Problem Management — examples
Interpreting Facts

A fact might be true, but it can often be interpreted in many ways. Politicians and marketers continually put spins on the way they present facts. One must be on guard against such things, both with what is presented by others and by how we see things ourselves.


In the 1950s, many scientific studies were made to validate or disprove the many popular theories about criminals. The statistics for prisoners were examined for a large number of factors, ranging from race and religion, to diet and hobbies, to head-bumps and eye-spacing.

Not surprisingly (from our perspective), very little correlation was found between any of these factors and criminality. But one factor did have an extremely high correlation, high enough that it effectively proved a cause and effect relationship. The vast majority of prisoners were not raised in households with fathers, while the vast majority of men in the rest of society were.

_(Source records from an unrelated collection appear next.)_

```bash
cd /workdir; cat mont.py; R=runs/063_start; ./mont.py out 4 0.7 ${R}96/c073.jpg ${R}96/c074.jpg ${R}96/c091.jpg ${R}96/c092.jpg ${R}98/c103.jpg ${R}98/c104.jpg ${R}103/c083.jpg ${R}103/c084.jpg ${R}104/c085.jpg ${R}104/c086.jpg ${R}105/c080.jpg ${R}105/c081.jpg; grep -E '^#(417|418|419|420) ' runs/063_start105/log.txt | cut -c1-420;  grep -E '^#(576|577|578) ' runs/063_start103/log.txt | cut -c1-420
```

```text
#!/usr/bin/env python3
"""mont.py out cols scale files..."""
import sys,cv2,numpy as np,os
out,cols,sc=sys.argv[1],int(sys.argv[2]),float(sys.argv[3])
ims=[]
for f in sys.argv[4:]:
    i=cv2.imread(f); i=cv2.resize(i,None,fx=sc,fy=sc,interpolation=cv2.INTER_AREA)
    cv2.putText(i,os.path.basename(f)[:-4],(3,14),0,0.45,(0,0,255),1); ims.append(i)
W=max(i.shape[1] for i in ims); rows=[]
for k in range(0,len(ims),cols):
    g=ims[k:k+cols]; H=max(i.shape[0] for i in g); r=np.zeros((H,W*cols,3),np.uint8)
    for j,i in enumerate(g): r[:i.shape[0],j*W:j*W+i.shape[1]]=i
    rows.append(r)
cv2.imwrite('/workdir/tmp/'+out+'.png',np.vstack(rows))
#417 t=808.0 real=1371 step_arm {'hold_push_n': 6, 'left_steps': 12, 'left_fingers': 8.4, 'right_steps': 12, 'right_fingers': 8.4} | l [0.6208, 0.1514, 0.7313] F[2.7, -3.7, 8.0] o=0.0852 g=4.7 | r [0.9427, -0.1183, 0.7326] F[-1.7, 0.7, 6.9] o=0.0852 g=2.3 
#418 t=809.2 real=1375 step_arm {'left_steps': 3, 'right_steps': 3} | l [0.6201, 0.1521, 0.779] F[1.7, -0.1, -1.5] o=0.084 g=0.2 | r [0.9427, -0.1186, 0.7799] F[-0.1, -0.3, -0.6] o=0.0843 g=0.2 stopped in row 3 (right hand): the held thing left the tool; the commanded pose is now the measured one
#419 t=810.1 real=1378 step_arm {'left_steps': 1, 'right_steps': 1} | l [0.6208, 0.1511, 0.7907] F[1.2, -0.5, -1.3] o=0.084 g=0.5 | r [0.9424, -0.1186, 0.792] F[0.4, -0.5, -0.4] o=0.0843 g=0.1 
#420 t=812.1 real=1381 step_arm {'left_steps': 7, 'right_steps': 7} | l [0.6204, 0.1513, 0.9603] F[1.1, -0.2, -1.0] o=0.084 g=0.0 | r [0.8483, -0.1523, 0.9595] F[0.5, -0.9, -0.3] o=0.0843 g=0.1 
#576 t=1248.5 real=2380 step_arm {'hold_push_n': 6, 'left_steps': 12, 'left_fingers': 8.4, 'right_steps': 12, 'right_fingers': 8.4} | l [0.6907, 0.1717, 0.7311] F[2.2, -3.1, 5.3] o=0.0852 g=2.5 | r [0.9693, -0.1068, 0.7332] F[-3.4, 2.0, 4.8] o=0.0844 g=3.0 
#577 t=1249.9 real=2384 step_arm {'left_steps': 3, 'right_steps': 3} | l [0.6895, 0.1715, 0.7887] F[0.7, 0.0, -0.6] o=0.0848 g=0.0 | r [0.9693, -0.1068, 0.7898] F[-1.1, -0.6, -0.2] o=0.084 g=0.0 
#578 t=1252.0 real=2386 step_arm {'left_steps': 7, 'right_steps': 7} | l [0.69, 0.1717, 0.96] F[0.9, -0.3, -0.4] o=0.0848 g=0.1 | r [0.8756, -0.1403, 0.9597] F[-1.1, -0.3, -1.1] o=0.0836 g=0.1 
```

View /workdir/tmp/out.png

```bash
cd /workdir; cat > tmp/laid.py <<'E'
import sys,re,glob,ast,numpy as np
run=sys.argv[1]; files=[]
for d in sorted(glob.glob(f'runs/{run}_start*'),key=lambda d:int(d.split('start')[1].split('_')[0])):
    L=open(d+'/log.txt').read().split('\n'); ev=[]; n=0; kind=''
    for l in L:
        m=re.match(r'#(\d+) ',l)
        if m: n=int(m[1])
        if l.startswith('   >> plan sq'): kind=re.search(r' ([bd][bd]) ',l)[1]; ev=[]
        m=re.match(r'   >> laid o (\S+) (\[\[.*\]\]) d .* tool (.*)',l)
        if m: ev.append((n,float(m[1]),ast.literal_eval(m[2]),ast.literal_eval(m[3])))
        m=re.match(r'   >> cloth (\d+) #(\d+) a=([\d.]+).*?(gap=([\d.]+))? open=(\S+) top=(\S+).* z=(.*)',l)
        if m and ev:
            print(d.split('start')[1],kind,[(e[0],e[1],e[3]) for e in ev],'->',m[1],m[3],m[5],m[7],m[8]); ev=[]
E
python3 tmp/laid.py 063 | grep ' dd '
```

The obvious fact was that being raised with one's father greatly reduced the chances of becoming a criminal; that fatherless upbringing tends to produce criminal behaviour.

But how was this fact interpreted?

One group, the self-righteous conservative right fundamentalists, felt that it validated their faith in the biblical based family structure. Another group, the bleeding-heart liberal left activists, felt that society had wronged many criminals, as it was not the men themselves but their upbringing that was mostly to blame for their condition.

The 1960s were not a time of conservativism. The media and governments put their efforts into directly helping the condition of those families that had no fathers, most of whom were poor. The effect of treating an intermediate symptom of the problem rather than the underlying cause was not only to increase dependence on welfare, but to remove the societal stigma of being an unmarried mother. These two factors encouraged single-mother families, as did the entertainment media in general, and greatly increased the number of boys that were raised without fathers. Today, some groups have a 75% illegitimacy rate, and not surprisingly, incredibly high rates of crime and incarceration. Prisons are overflowing with the results of this disastrous approach.


In the 1970s, expanded polystyrene (most famously branded as Styrofoam®) earned a bad reputation because the gas used to expand the foam was harmful to the Earth's ultraviolet-blocking ozone layer. Manufacturers switched to safer methods, but even so, the reputation remained.

To resolve the issue, in the 1980s scientific studies were done to determine the environmental effects of using EPS foam rather than paper for coffee cups etc. The eventual results clearly indicated that in every aspect, from manufacturing, to shipping, to use, to disposal, it was actually the paper products that were far more environmentally harmful, not to mention that they didn't work nearly as well as foam.

The obvious fact was that EPS was unfairly treated by popular opinion.

But how was this fact interpreted?

The big fast-food chains used foam cups and containers and they were now faced with a decision. They could continue to use these products, and spend their advertising dollars educating people about how they really were doing the right thing. Or they could switch to paper products, and spend their advertising dollars exploiting popular opinion to make themselves look good.

The choice was obvious. Almost all mention of those studies was dropped from the media, no further studies were made, and the public continues to believe that foam products are far more harmful to the environment than paper.